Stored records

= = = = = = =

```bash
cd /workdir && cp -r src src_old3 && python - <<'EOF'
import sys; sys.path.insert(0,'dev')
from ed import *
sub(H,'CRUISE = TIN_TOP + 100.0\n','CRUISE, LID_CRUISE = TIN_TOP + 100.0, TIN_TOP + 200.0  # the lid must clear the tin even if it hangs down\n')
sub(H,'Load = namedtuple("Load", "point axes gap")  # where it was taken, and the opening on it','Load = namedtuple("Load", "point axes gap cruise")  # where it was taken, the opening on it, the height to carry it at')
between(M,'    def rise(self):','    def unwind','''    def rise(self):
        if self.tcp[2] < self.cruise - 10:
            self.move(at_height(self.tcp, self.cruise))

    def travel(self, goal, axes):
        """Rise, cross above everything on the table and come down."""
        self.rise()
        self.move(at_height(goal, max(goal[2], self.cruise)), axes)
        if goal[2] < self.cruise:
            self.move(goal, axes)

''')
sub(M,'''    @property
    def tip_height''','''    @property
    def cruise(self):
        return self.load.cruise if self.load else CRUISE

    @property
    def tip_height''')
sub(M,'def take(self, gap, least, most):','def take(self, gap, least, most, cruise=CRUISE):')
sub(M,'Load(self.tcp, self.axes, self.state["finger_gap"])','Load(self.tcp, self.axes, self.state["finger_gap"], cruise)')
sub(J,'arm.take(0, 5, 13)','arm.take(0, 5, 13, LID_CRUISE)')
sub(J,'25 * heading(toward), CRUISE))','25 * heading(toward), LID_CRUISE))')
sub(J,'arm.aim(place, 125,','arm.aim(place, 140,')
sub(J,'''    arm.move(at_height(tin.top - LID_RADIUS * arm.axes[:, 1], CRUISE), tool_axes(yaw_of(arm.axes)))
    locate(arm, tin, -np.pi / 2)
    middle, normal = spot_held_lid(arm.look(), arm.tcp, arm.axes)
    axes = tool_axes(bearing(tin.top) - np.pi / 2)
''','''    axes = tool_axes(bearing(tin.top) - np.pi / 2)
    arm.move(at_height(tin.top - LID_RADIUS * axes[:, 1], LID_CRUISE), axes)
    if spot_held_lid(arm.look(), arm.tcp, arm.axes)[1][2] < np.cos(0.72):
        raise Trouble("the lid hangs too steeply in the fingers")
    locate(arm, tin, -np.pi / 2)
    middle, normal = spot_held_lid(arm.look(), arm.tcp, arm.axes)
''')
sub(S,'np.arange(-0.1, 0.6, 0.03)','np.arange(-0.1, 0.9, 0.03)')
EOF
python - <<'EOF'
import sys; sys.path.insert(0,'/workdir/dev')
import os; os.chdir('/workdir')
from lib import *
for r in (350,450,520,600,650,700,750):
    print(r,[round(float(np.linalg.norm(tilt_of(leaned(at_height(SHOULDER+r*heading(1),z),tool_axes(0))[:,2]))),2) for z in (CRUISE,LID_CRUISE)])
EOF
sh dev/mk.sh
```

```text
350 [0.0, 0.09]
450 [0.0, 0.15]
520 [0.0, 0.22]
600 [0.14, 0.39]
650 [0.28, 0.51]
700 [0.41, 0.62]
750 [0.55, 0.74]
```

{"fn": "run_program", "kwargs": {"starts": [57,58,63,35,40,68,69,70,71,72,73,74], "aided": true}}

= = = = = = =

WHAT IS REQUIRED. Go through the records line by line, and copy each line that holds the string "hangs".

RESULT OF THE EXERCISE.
sub(H,'CRUISE = TIN_TOP + 100.0\n','CRUISE, LID_CRUISE = TIN_TOP + 100.0, TIN_TOP + 200.0  # the lid must clear the tin even if it hangs down\n')
        raise Trouble("the lid hangs too steeply in the fingers")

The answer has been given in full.